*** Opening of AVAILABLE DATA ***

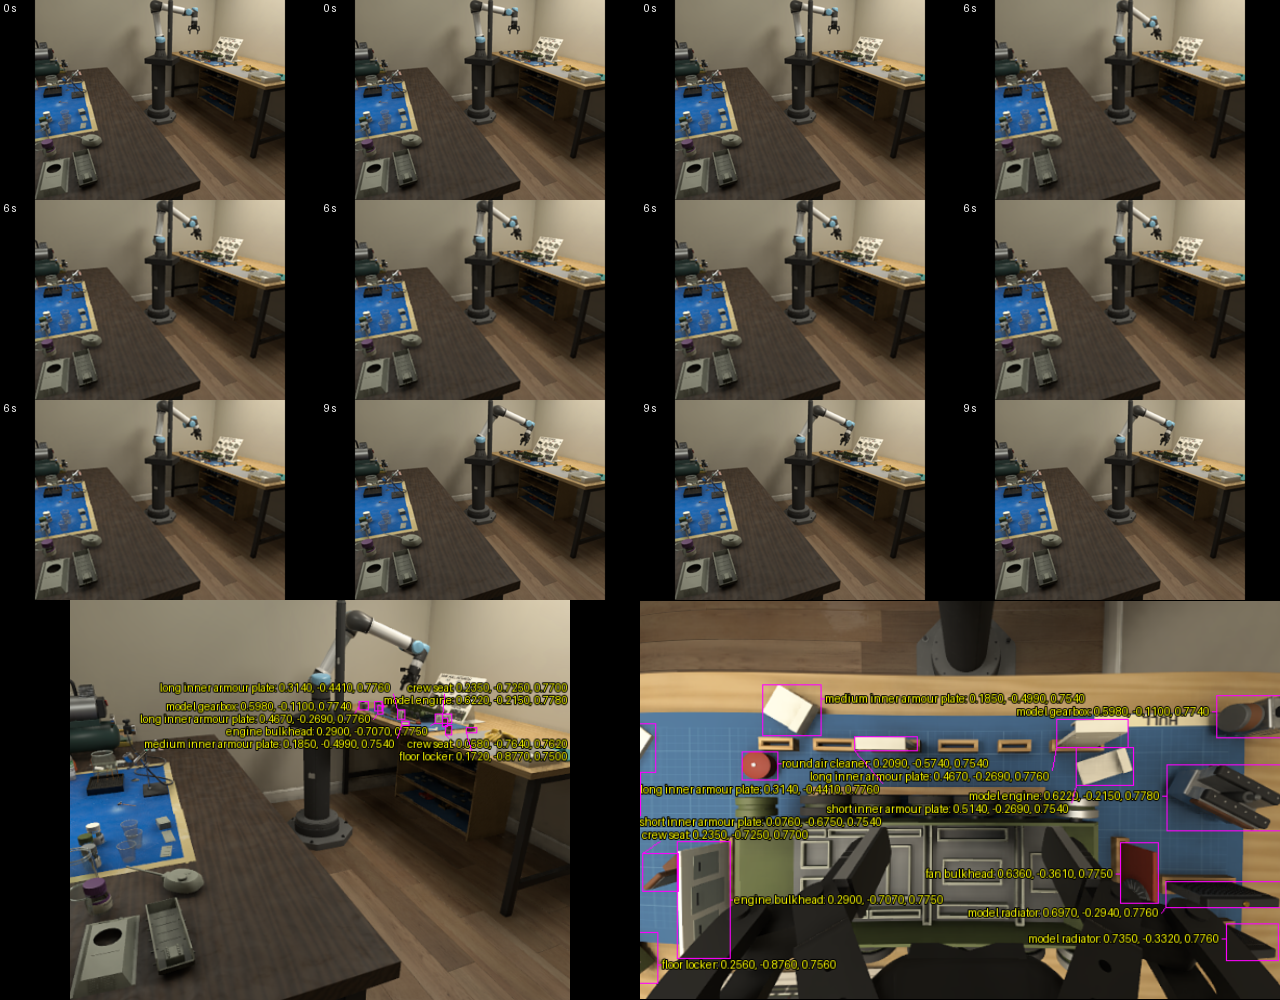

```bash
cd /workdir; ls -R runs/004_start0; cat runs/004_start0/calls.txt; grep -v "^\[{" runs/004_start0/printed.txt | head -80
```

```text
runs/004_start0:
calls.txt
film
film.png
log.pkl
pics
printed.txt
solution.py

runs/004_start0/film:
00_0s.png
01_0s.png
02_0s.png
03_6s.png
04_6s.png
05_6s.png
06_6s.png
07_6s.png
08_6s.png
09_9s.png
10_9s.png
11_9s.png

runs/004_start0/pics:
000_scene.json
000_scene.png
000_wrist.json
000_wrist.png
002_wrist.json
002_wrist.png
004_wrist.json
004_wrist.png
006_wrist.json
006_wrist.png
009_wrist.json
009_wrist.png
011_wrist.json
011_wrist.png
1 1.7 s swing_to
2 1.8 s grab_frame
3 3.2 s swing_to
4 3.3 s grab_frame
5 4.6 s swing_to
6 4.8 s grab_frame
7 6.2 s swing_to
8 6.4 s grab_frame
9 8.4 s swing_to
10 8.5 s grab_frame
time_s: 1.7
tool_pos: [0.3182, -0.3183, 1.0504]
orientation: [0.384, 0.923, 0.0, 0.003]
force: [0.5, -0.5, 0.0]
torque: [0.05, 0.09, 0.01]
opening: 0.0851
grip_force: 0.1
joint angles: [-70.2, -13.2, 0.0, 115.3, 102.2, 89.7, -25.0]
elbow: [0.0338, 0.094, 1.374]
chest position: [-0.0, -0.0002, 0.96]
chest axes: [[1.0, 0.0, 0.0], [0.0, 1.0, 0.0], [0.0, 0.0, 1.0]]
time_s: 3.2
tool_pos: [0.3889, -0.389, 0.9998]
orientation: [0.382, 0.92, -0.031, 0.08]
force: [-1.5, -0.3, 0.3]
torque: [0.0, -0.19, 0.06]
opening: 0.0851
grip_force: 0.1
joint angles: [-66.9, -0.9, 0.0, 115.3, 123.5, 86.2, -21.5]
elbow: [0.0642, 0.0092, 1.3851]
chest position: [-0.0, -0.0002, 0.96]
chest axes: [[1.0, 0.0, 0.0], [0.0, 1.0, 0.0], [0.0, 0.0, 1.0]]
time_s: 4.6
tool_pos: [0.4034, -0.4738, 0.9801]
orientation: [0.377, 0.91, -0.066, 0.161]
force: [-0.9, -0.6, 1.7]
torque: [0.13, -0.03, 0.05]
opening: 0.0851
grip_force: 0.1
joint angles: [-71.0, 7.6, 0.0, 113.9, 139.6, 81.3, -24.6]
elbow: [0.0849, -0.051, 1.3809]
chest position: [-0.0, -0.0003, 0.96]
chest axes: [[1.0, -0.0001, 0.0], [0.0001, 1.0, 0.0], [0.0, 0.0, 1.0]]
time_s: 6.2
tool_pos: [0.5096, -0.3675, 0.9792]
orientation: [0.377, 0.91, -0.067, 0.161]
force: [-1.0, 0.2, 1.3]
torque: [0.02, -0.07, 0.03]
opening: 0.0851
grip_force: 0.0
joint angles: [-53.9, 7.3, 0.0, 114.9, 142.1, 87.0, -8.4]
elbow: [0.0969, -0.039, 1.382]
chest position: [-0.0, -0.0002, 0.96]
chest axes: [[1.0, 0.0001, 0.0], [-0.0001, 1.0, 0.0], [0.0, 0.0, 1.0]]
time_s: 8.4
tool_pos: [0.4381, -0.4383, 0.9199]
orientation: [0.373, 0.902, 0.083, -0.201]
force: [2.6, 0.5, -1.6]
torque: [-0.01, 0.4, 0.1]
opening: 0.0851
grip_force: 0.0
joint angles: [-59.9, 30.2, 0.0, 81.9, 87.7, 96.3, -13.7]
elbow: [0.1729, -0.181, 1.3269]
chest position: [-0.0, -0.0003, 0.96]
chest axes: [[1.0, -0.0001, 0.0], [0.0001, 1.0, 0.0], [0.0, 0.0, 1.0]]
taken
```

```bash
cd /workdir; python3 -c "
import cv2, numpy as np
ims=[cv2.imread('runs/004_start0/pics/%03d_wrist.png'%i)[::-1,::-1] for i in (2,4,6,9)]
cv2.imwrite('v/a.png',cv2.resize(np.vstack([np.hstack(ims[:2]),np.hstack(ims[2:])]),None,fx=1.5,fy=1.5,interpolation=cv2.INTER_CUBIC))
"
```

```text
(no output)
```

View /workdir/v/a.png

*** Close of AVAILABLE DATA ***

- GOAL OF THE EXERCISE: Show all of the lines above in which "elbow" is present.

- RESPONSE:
elbow: [0.0338, 0.094, 1.374]
elbow: [0.0642, 0.0092, 1.3851]
elbow: [0.0849, -0.051, 1.3809]
elbow: [0.0969, -0.039, 1.382]
elbow: [0.1729, -0.181, 1.3269]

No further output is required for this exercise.